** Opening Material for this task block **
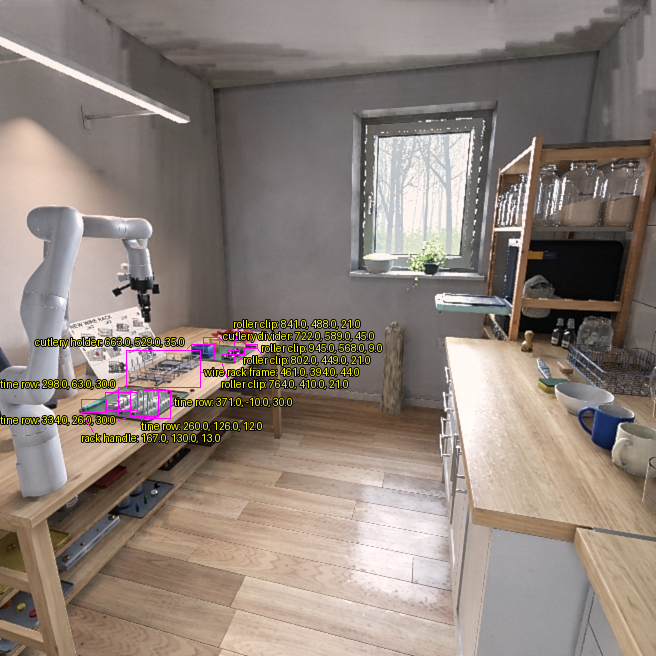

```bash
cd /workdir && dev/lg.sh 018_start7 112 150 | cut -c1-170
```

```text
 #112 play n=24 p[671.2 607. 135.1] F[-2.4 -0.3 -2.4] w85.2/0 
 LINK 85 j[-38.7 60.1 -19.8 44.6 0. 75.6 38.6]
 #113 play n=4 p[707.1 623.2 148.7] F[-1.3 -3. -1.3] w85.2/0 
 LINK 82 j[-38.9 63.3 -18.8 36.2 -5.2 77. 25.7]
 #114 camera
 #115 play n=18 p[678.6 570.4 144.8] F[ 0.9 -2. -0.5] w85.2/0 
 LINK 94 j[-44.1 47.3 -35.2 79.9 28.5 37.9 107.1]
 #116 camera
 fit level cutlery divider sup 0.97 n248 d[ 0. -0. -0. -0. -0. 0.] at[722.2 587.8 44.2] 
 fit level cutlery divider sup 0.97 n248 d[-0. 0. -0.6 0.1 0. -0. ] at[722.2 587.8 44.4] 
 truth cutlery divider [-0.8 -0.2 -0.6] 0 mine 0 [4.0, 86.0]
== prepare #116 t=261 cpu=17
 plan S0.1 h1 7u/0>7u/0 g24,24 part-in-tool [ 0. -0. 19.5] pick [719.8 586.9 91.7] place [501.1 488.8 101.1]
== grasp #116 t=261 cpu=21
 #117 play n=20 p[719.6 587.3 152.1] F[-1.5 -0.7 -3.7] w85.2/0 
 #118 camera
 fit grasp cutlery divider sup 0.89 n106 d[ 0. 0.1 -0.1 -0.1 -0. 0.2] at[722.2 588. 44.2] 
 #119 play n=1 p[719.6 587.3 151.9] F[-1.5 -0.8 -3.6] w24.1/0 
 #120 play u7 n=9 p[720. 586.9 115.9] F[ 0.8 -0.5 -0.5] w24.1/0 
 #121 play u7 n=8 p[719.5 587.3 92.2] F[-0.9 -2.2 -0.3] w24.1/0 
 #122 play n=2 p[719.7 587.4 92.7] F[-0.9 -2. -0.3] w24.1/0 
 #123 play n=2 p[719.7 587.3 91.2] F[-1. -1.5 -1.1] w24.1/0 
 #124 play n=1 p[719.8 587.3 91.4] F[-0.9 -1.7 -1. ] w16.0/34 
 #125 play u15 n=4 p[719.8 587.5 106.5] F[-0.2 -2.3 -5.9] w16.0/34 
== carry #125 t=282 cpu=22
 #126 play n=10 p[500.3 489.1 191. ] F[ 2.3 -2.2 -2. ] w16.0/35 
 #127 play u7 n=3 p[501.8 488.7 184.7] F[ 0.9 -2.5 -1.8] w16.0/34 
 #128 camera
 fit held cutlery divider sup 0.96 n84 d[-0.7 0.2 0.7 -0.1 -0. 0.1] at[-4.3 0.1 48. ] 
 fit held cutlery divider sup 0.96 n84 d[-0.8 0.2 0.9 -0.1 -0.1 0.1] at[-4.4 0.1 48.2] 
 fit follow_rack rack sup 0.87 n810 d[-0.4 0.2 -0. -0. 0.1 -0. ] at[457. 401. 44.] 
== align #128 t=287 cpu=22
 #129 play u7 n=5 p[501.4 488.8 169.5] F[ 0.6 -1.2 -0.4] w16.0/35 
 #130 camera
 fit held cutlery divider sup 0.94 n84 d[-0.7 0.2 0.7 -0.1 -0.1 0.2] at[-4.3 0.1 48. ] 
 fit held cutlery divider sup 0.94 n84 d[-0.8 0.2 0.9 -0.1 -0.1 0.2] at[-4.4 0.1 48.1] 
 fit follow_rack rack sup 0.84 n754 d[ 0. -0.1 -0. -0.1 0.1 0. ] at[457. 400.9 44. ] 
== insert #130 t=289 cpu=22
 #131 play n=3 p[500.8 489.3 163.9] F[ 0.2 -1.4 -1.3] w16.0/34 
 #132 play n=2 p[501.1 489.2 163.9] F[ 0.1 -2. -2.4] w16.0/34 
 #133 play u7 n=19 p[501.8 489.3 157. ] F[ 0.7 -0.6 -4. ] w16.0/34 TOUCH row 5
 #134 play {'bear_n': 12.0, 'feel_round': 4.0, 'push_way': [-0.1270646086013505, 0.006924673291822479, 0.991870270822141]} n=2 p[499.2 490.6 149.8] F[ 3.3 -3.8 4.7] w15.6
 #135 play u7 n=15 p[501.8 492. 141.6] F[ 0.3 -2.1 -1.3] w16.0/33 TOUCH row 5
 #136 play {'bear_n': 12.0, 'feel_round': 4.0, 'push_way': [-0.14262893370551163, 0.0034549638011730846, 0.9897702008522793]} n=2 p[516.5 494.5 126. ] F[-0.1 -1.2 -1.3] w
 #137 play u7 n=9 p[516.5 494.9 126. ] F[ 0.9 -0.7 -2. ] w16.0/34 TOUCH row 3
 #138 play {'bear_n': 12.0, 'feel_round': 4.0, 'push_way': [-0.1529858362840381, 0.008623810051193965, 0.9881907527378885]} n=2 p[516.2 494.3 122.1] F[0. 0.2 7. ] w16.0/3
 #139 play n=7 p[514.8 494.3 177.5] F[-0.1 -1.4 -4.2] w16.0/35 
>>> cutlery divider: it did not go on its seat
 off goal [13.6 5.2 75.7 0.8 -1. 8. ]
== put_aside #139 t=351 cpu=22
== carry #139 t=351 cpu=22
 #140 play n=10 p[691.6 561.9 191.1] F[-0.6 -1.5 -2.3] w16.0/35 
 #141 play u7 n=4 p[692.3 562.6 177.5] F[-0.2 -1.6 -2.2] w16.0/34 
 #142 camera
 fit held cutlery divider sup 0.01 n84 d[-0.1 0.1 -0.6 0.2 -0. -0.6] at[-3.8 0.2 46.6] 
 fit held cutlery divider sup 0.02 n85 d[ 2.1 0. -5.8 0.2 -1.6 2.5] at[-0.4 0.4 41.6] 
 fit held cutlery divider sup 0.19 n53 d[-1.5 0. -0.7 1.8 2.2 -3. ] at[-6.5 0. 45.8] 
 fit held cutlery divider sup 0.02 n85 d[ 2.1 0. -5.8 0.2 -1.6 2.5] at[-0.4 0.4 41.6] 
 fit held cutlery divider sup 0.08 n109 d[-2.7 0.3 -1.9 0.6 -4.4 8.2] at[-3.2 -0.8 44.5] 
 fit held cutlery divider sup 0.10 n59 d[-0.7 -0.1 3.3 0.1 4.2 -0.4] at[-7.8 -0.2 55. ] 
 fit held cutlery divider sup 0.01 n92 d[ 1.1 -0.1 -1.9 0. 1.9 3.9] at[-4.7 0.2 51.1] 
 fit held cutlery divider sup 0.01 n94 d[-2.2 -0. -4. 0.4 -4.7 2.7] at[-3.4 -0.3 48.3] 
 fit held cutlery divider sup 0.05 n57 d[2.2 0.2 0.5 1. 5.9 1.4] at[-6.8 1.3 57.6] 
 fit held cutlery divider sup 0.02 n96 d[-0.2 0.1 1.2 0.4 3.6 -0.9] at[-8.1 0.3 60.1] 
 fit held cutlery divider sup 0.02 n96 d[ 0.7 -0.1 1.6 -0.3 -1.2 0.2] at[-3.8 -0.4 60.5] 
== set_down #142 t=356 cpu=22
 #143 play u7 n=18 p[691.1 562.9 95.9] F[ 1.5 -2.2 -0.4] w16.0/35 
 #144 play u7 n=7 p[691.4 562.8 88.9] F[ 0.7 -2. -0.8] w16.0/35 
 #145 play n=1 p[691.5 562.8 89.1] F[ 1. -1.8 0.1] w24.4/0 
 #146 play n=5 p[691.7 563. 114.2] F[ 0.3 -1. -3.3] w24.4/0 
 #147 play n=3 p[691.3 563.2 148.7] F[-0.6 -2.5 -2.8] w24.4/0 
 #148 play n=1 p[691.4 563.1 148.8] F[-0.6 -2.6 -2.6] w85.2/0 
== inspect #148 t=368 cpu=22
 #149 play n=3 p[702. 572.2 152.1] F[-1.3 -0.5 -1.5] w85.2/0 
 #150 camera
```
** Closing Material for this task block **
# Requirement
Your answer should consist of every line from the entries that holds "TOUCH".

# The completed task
 #133 play u7 n=19 p[501.8 489.3 157. ] F[ 0.7 -0.6 -4. ] w16.0/34 TOUCH row 5
 #135 play u7 n=15 p[501.8 492. 141.6] F[ 0.3 -2.1 -1.3] w16.0/33 TOUCH row 5
 #137 play u7 n=9 p[516.5 494.9 126. ] F[ 0.9 -0.7 -2. ] w16.0/34 TOUCH row 3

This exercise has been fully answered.